Mental movie reels are catalogued through space and time. That early trip to the beach when a seagull shit on dad. A party at home when we conga danced round the house. Happy days.
But childhood wasn’t all laughing and dancing. There were times, and specifically places – many I share in collective consciousness with my siblings – that still don’t add up.
“To grow up is to wonder about things; to be grown up is to slowly forget the things you wondered about as a child.”
Henning Mankell
Our childhood home was a late 1970s new-build in a satellite commuter town, below the shadow of Radar Hill. The local nickname for the hill came from the huge radar dish that crowned its peak.
The radar disappeared almost overnight years ago. It seems no one can definitively say where it went or what it was used for.
The climb up Radar Hill – if you were a kid planning to sledge down or roll eggs (did we roll eggs at Easter? Possibly a false memory) – took about ten minutes.
My sister remembers,
“I always thought the climb up the hill was hard and steep. I’m surprised when I drive past it now that it isn’t really that high. Maybe that memory still holds because I always wanted it to be steeper. Fewer people would climb it and it could always be somewhere that you had to yourself.”
Radar Hill wasn’t outright awe-inspiring, but it had a viewpoint. It was the Everest of our square mile.
The basecamp barrier to its path was a wide, heavy wooden gate separated from behind our house by a 70mph dual carriageway. Once you passed that threshold, you entered a portal from suburbia to otherness.
It was cross-crossed with electricity pylons, brambles, barbed wire and hidden bluebells. Blackberry picking was both a late summer pastime and an occupational hazard. The hill stood all seasons. Watchful, fruitful and semi-feral.
In the book, How To Do Nothing: Resisting The Attention Economy, author Jenny Odell, talks about Calabazas Creek. A river that flowed behind a chain-link fence at the back of her childhood school,
“Snaking through the midst of the banal everyday is a deep weirdness, a world of flowerings, decompositions, and seepages, of a million crawling things, of spores and lacy fungal filaments, of mineral reacting and things being eaten away – all just the other side of the chain-link fence.”
Growing-up was always about crossing that fence together, to see what was on the other side.

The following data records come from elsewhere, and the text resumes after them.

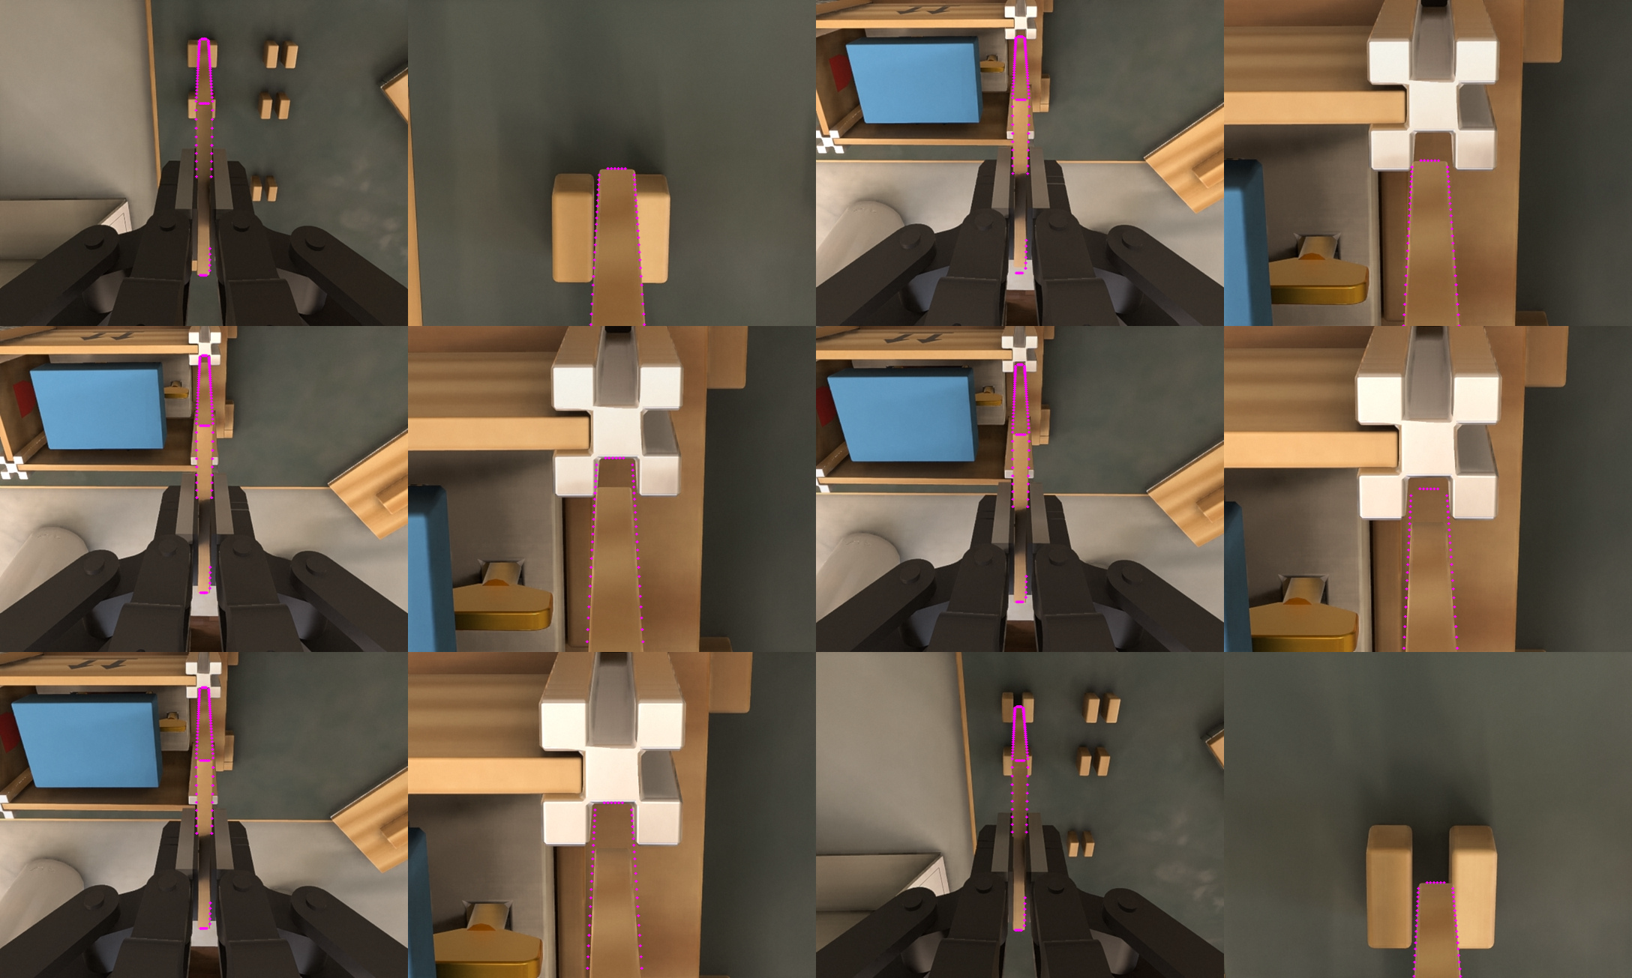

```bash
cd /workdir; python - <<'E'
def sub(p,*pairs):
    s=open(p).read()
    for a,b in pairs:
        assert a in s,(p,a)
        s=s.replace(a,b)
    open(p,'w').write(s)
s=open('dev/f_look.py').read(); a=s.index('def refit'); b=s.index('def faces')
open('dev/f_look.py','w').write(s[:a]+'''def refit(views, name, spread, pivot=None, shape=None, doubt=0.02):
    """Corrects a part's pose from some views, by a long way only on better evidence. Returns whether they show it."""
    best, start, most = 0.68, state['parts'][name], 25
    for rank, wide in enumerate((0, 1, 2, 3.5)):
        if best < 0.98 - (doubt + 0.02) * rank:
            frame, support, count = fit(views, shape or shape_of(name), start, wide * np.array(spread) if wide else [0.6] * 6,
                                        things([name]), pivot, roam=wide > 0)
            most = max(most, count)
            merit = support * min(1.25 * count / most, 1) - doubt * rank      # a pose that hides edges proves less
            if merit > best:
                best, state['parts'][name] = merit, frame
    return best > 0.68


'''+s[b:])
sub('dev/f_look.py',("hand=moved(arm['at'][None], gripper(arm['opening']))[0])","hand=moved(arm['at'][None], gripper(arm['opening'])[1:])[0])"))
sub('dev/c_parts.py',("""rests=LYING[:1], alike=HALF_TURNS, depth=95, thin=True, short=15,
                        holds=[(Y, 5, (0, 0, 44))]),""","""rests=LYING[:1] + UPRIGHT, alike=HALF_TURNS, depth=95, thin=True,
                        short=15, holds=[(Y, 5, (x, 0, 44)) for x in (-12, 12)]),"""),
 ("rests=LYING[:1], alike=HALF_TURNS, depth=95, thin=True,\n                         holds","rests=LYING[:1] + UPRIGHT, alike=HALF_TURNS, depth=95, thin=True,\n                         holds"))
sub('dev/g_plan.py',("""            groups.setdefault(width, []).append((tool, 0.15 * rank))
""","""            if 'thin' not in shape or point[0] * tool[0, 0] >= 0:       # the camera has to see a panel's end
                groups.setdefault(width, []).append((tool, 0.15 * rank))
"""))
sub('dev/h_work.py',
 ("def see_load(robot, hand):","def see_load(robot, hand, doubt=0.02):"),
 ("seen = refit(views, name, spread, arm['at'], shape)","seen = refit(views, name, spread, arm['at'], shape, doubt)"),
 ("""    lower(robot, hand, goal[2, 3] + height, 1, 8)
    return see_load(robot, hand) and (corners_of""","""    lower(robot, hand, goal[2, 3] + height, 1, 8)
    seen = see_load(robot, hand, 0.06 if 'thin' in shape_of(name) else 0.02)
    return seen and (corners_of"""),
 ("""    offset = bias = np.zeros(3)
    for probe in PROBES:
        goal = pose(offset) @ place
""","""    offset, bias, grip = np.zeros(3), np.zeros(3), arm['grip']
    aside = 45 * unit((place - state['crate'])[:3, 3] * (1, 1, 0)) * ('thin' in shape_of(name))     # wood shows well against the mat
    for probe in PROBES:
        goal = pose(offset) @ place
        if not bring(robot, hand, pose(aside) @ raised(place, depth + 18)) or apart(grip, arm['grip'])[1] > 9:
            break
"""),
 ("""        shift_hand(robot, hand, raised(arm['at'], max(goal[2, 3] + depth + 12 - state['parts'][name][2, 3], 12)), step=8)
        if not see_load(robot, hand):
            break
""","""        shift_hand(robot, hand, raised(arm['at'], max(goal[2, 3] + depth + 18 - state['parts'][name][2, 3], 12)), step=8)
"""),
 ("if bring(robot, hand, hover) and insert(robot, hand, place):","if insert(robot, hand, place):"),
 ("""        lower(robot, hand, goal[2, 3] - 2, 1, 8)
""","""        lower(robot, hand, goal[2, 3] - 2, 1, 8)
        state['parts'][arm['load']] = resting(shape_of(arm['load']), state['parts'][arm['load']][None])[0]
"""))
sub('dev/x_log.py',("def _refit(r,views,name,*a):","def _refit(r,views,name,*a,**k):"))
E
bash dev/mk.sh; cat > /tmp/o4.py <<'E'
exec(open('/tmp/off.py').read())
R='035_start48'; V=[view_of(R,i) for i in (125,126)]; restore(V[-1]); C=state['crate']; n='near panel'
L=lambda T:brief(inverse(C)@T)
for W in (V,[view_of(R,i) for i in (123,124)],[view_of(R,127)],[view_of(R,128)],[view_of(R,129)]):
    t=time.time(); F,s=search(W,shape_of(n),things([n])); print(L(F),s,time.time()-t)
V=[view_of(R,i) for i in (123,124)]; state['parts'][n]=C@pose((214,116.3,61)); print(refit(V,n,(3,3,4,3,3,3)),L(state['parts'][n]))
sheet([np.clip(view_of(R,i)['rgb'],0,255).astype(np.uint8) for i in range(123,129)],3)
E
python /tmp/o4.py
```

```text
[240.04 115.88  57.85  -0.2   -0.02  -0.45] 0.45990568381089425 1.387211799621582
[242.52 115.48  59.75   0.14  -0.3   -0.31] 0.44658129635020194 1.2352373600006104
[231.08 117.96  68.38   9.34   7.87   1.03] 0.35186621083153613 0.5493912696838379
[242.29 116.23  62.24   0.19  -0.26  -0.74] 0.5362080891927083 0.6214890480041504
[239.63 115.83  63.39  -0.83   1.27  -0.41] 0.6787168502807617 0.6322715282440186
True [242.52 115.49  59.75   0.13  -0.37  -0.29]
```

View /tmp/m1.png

Radar Hill’s pin on our childhood map was the early 90s. Before ‘edgelands’ – marginal spaces between city and country – were defined in a literary and environmental sense by Marion Shoard.
If the mood of the space crossed our minds at the time, we didn’t have the lexicon to describe it. This was decades after Charley Says but years before Scarfolk, Stranger Things and general ‘vibes’ entered our collective universe.
My sister recalls the lucid landscape of Radar Hill,
“I remember treading carefully through the wood at the back of the hill, I was so worried I might hurt the bluebells. They almost looked like plastic – they were too perfect.”
The area was surrounded by cattle-grazed fields, and being chased by cows was another genuine (or imagined) threat.
She explains,
“This is a weird one. I still tell people that Max and dad got chased by cows on top of Radar Hill and had to jump a barbed wire fence to escape. I don’t know if it actually happened but I can’t change the story now.”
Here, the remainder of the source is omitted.